At the time it took place on Tuesday night, Richard Krajicek was the highest-seeded player in the bottom half of the draw, with the experience of having beaten Michael Stich and Pete Sampras at last year's Wimbledon and with the ability to beat them again. His defeat let Stich and particularly Sampras back in and led indirectly to Sampras being a clear favourite today.

The quite extraordinary thing about the match was that it recreated the atmosphere of People's Sunday when Tim Henman had beaten Paul Haarhuis 14-12 in the fifth. People believe People's Sunday is unique, but with Henman returning to the scene of the crime with all the expectations, a young pretender taking on the king, and another Dutchman at that, it almost matched Sunday night.

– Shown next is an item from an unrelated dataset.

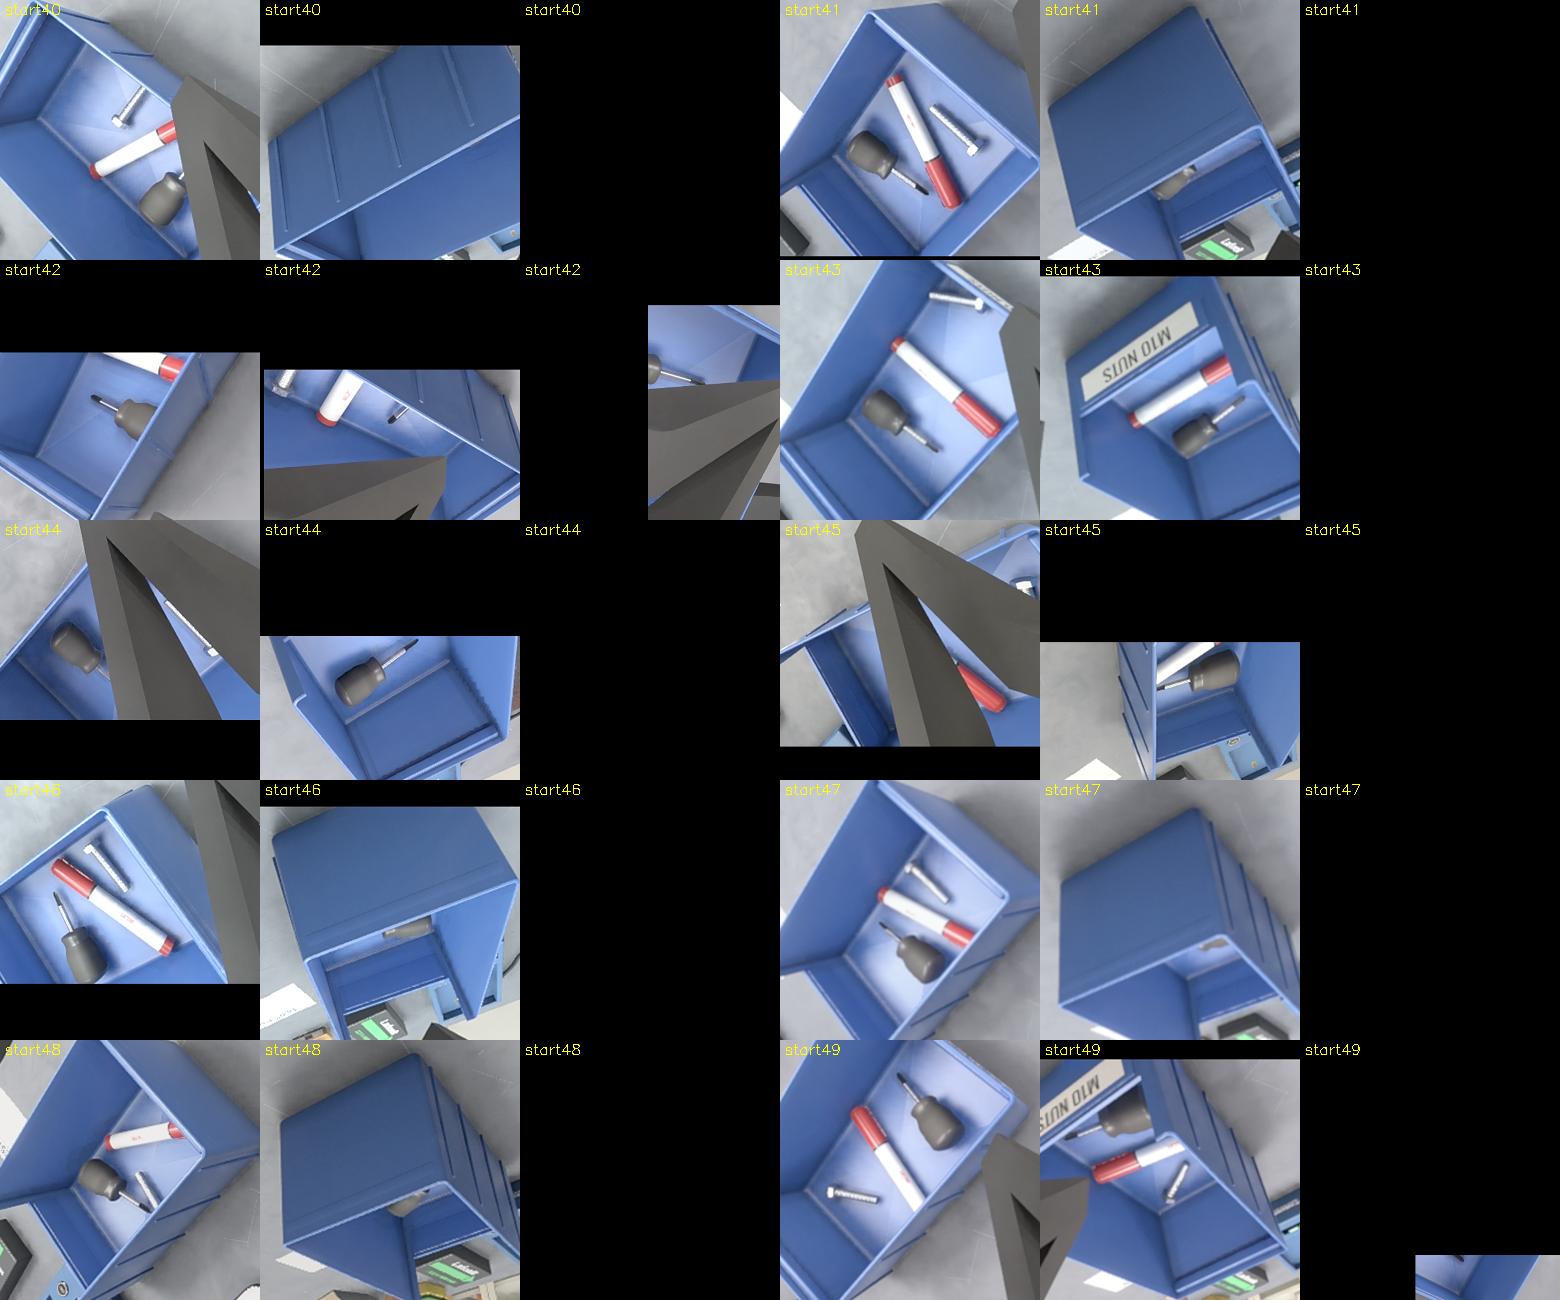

Henman started in terrific form, striking the ball so cleanly it belied the court which looks - and this year plays - like a spinner's wicket. Krajicek was also hitting the ball well and it was a terrific tussle. The three sets they played on Tuesday night all went to the tiebreak, which I think is unique in this year's Championships.

In particular, Henman's forehand volley stands out - it could in time become as much his trademark as the Edberg backhand was - and he deservedly took the first set. Yet with the king defending so resolutely, the second set deservedly went his way, and the momentum shifted. Krajicek's serve, which is like a karate blow with the ability to break bricks, began to register, and it was hardly a surprise when he took the first break to go 3-1 up in the third set.

This was the point when the match turned. Suddenly Krajicek showed his old weaknesses, he wanted to get off court when there was clearly enough light to finish at least the third set. He spoke to the umpire, asked the referee to take them off, and lost the thread of the match - most unprofessional and really outrageous from a champion. Perhaps he was so relieved to have survived the storm of the first set and got back to 1-1 that he wasn't mindful of the overall state of the match. Given his state of mind he did well to reach the tiebreak, but he deservedly lost it.

When they resumed on Wednesday afternoon the tennis was not of the same high standard, and this time Henman was under the greater pressure. But he rode the support to play the big points well, while Krajicek reaped the rewards for his doubting Thomas attitude of the previous day.